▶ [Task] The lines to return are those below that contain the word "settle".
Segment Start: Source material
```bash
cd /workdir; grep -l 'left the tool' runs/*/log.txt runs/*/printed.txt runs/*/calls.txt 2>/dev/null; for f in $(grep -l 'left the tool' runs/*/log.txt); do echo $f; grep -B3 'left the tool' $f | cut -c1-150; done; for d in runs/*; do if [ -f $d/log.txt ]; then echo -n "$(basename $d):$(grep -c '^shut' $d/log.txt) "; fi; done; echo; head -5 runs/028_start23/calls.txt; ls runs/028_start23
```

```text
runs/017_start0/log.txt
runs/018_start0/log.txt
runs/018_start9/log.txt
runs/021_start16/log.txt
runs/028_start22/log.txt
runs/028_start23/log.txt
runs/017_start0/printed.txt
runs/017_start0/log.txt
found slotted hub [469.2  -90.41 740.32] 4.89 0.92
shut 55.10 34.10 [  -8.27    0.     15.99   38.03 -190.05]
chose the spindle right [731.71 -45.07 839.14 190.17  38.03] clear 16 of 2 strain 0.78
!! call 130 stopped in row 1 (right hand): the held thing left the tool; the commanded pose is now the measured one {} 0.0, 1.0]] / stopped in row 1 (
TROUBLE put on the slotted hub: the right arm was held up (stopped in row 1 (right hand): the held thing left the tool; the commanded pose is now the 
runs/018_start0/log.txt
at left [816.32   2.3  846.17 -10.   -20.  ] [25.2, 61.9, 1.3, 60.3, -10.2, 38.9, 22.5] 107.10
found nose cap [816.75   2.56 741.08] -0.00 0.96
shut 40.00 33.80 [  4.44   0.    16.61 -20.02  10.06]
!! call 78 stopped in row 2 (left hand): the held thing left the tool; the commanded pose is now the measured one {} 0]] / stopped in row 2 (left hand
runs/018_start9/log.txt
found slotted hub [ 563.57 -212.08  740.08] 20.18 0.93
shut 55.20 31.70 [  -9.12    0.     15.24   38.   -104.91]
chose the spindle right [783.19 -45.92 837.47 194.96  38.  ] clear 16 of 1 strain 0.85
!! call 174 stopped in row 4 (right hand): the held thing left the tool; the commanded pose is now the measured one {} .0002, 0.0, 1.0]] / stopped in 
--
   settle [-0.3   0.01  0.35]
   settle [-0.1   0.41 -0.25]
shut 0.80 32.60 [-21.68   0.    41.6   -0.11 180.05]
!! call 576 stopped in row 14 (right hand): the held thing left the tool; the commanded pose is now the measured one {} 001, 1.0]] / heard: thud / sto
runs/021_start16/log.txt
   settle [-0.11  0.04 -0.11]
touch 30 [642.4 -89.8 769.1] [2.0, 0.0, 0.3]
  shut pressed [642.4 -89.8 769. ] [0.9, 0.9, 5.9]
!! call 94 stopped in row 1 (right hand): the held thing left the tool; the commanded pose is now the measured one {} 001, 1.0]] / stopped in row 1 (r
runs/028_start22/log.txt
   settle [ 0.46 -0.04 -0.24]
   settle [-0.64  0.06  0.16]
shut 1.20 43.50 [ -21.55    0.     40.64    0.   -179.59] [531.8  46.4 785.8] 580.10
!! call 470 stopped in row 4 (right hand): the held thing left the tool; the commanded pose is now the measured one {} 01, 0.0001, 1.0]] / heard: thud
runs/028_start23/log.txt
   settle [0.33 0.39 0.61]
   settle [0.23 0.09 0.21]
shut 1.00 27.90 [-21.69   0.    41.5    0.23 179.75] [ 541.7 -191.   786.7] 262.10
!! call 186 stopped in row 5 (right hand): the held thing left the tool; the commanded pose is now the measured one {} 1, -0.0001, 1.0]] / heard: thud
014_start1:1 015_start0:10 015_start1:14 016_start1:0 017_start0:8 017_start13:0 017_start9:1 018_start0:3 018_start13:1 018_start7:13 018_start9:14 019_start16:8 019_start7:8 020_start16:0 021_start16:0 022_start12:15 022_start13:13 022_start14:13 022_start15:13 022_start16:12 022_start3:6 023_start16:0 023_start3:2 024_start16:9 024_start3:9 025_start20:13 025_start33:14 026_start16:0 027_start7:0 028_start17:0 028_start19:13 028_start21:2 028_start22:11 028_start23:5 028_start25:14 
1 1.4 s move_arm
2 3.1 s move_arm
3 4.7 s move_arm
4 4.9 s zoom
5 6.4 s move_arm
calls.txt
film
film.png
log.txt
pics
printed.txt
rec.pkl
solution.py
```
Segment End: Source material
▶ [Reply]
   settle [-0.3   0.01  0.35]
   settle [-0.1   0.41 -0.25]
   settle [-0.11  0.04 -0.11]
   settle [ 0.46 -0.04 -0.24]
   settle [-0.64  0.06  0.16]
   settle [0.33 0.39 0.61]
   settle [0.23 0.09 0.21]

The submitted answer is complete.